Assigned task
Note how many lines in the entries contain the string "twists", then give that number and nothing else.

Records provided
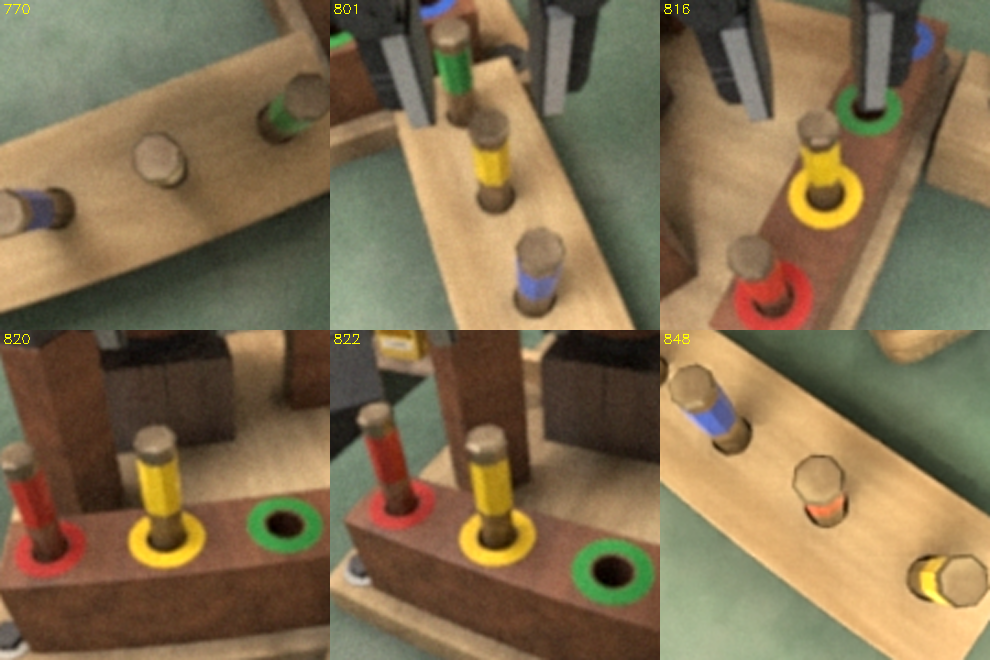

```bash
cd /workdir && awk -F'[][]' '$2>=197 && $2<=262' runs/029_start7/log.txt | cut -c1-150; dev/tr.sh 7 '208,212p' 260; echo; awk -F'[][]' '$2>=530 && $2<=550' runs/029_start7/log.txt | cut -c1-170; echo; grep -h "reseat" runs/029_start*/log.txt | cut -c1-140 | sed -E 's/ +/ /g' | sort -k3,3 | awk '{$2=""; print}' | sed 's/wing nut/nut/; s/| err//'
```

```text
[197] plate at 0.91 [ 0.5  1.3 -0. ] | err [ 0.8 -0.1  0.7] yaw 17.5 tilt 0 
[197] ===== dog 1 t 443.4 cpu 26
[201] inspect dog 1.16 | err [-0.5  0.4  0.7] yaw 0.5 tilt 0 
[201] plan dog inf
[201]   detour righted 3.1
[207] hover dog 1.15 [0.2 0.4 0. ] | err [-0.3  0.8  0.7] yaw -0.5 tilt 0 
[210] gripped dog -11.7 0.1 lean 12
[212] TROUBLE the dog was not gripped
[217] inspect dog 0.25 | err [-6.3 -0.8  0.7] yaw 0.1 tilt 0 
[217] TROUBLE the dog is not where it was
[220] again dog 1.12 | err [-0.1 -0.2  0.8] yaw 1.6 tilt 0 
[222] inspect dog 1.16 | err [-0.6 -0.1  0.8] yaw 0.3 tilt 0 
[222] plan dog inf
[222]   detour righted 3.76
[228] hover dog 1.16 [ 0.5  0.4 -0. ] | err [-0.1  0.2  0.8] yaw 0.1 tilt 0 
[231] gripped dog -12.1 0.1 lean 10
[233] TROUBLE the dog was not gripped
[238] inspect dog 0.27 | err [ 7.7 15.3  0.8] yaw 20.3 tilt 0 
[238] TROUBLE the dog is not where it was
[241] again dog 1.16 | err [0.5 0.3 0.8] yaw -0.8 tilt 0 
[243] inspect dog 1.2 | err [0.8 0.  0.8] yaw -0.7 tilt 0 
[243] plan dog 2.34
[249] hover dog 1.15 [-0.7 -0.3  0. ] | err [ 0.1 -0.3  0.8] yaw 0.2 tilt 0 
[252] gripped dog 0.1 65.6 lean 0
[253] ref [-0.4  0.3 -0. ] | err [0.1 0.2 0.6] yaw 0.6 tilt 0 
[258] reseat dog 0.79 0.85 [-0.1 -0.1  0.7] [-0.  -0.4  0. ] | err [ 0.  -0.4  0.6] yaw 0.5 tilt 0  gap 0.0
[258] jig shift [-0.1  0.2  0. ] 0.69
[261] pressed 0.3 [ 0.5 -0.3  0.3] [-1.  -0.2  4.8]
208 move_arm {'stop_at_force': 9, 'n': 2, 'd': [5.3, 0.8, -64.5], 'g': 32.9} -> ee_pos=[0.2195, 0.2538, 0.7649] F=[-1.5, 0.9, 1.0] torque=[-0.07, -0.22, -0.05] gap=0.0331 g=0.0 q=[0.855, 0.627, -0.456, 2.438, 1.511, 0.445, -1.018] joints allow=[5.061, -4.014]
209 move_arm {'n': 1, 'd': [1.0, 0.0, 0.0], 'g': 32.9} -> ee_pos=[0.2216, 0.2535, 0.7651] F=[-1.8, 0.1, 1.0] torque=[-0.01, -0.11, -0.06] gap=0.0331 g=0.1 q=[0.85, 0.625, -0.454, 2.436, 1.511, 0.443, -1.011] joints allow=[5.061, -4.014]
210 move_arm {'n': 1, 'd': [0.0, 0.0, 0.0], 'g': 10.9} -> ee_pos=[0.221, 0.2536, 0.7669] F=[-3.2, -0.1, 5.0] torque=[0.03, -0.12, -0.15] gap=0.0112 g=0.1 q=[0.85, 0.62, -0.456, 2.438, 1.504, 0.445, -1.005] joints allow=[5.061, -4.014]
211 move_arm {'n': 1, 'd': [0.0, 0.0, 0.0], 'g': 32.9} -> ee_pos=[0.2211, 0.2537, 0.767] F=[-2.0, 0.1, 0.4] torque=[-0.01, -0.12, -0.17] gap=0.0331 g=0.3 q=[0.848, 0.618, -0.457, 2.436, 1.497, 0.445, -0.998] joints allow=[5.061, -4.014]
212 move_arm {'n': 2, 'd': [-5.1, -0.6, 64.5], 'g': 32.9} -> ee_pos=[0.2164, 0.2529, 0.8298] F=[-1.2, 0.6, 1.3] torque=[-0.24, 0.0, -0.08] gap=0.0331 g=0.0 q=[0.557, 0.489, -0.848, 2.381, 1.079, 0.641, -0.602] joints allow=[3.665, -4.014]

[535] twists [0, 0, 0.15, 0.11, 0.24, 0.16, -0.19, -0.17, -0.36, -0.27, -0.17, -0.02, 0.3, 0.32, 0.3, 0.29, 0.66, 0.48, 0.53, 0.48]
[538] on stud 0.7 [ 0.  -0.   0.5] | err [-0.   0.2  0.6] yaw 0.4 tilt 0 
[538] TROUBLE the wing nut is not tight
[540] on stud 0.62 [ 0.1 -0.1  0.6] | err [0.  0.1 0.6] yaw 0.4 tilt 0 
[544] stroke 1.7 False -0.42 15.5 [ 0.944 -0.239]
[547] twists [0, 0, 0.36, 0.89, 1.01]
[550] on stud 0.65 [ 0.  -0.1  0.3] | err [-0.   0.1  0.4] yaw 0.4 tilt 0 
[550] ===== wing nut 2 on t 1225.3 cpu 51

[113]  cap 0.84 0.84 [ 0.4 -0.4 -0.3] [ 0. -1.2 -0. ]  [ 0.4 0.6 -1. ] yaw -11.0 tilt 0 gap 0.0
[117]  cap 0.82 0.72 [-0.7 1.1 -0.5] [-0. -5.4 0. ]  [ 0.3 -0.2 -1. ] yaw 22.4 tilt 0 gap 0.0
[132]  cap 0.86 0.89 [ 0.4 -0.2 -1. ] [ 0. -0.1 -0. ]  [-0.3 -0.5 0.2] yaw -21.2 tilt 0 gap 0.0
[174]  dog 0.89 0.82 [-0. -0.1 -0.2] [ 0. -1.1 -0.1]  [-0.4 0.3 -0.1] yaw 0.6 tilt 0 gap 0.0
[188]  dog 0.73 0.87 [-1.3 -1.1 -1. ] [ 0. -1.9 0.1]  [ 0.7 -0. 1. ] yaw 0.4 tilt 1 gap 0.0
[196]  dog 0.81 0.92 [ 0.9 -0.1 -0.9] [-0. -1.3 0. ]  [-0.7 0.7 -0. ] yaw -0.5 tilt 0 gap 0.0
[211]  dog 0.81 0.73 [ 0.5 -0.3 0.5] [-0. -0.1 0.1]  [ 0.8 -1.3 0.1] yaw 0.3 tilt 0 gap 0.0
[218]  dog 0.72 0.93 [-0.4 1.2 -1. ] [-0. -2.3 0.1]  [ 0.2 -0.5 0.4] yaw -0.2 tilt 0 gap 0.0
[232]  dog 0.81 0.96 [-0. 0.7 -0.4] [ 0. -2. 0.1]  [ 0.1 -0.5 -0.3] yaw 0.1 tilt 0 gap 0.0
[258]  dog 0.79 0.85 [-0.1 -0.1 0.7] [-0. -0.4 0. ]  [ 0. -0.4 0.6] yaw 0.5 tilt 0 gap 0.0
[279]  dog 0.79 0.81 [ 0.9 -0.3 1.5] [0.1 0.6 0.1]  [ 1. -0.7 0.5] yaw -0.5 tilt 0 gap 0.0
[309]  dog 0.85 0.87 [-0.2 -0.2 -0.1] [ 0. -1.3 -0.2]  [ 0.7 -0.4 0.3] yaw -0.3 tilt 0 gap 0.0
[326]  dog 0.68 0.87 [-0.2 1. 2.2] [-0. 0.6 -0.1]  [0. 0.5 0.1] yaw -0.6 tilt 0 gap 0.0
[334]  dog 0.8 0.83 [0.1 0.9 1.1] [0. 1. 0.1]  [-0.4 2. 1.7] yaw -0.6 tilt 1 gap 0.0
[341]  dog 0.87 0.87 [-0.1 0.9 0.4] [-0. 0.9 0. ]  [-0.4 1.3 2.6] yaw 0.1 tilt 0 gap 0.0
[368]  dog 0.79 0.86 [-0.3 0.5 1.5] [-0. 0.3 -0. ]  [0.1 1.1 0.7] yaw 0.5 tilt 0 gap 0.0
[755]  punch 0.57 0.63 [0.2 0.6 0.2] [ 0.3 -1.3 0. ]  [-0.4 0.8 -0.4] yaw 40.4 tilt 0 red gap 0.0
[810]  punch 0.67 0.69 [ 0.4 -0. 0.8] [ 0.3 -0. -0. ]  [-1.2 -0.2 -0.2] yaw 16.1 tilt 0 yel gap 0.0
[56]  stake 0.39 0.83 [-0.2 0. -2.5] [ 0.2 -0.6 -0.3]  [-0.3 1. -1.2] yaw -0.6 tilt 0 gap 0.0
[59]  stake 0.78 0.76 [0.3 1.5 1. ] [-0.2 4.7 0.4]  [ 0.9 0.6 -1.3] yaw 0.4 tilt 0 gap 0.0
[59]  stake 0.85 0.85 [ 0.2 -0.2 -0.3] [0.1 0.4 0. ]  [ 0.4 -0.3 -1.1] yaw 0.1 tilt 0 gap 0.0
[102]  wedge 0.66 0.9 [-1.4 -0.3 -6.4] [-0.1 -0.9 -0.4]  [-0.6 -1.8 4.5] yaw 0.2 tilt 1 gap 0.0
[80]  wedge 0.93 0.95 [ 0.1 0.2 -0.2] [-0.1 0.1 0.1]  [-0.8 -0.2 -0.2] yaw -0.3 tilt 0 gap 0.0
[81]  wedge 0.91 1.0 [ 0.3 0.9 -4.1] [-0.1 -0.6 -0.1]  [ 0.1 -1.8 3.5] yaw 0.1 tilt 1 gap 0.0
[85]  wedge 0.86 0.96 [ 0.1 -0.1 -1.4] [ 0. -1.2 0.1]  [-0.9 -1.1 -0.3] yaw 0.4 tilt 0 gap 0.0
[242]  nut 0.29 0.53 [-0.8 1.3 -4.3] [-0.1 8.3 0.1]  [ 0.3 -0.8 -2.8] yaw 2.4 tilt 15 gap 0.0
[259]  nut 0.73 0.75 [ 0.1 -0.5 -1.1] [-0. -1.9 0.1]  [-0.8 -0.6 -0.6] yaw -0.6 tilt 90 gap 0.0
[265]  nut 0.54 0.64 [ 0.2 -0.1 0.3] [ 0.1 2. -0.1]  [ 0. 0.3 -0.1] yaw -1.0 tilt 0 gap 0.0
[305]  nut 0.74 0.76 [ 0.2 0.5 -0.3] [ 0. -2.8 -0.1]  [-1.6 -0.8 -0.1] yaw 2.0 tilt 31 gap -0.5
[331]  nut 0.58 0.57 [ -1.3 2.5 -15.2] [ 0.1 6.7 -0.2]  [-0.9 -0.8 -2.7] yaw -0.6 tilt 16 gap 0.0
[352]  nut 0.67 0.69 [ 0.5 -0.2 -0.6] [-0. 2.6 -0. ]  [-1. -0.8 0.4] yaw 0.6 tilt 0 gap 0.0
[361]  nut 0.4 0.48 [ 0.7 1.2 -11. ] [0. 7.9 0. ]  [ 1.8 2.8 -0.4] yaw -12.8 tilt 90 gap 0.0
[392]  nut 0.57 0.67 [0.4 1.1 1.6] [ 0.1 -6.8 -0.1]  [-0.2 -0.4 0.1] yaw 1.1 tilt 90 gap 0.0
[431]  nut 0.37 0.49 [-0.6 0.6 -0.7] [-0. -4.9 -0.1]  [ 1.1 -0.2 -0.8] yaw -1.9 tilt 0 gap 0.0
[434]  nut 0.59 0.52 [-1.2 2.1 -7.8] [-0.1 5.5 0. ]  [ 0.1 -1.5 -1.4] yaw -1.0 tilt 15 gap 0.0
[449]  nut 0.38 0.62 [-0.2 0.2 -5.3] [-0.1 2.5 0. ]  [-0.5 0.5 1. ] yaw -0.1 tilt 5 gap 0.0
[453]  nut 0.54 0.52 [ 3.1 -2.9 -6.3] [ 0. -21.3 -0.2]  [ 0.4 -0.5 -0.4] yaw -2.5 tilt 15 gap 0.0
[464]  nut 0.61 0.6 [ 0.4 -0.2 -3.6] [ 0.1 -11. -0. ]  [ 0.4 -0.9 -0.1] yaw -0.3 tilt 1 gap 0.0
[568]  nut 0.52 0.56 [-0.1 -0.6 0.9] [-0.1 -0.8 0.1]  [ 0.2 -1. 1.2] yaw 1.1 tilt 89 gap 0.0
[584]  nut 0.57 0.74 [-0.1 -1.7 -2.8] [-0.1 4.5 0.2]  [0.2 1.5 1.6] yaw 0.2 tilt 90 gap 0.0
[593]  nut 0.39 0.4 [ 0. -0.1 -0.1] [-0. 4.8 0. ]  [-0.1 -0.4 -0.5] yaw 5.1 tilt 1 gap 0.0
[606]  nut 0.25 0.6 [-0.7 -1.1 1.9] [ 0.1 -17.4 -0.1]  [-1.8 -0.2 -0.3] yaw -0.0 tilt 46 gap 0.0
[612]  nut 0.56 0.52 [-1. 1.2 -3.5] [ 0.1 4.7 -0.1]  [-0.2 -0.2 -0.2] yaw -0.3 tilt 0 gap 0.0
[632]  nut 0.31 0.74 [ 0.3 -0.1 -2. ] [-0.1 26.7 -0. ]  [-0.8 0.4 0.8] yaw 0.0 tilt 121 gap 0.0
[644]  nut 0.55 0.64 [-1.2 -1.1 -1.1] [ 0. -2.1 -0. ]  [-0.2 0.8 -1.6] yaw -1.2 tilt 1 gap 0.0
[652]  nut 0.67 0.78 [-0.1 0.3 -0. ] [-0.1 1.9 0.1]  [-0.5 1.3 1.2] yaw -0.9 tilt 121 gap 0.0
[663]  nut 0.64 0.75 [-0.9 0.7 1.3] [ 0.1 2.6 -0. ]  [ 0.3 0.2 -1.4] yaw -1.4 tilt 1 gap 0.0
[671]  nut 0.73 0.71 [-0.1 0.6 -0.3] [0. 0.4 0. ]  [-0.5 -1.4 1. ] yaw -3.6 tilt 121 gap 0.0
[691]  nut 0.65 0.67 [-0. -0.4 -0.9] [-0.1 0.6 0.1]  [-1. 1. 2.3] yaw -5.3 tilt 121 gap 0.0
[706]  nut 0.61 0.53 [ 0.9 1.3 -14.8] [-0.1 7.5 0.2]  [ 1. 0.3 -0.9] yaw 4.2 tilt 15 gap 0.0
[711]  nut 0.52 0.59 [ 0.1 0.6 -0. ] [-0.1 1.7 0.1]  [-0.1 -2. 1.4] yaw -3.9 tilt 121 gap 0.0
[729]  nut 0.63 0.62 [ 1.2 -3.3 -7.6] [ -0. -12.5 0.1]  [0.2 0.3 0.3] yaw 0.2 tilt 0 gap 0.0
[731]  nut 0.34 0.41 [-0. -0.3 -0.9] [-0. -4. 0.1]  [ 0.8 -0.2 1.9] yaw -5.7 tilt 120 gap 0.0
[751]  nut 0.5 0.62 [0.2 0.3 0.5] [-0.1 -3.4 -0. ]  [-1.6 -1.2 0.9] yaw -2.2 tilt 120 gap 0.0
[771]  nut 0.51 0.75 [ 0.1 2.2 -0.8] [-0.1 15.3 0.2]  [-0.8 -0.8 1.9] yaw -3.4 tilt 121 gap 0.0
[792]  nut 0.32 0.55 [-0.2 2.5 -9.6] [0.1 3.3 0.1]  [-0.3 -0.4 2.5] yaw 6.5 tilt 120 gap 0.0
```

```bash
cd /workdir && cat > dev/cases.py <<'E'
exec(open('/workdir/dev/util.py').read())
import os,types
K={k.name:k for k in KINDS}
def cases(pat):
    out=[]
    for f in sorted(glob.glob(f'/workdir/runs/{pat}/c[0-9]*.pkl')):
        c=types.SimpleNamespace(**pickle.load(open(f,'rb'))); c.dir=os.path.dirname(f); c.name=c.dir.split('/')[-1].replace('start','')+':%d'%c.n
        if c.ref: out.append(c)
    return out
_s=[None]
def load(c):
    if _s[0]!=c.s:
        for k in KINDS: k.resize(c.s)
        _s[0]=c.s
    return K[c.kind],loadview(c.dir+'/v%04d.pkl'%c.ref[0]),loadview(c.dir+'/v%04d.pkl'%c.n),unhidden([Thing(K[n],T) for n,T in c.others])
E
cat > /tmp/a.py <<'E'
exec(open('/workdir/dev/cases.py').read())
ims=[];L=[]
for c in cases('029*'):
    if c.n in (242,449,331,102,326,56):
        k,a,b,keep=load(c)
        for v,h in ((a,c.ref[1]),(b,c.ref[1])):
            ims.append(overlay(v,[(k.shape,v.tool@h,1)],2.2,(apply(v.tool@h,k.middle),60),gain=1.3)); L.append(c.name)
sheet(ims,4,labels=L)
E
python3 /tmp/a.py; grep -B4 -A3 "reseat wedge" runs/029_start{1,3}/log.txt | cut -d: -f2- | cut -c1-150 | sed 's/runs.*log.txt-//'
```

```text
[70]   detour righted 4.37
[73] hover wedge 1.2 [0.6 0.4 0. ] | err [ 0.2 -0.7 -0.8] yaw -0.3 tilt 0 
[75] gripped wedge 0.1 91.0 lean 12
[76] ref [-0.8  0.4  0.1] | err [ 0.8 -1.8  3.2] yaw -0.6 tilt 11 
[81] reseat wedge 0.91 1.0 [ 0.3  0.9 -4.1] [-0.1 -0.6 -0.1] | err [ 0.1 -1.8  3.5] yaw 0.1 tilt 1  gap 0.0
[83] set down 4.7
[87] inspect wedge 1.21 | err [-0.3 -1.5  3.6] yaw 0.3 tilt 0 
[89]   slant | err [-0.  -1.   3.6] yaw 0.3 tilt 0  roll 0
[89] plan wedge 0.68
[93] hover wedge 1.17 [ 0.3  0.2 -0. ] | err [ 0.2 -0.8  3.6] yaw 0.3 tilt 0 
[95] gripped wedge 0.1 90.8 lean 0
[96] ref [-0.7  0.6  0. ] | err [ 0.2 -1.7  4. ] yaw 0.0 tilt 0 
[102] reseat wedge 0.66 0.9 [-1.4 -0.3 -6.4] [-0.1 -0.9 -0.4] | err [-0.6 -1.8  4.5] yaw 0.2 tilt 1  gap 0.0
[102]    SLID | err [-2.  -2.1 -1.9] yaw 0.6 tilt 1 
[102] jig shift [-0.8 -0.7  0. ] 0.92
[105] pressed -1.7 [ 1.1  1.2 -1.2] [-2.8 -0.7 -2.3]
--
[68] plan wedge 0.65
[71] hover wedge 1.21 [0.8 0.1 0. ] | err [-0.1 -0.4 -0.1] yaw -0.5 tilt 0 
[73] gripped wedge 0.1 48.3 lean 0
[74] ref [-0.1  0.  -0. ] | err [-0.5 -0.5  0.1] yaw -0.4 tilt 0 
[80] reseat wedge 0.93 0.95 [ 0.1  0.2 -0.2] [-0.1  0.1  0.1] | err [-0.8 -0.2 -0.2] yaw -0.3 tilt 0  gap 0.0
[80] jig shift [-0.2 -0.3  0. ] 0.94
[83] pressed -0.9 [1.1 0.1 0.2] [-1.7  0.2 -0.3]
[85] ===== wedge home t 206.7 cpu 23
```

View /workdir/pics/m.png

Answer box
2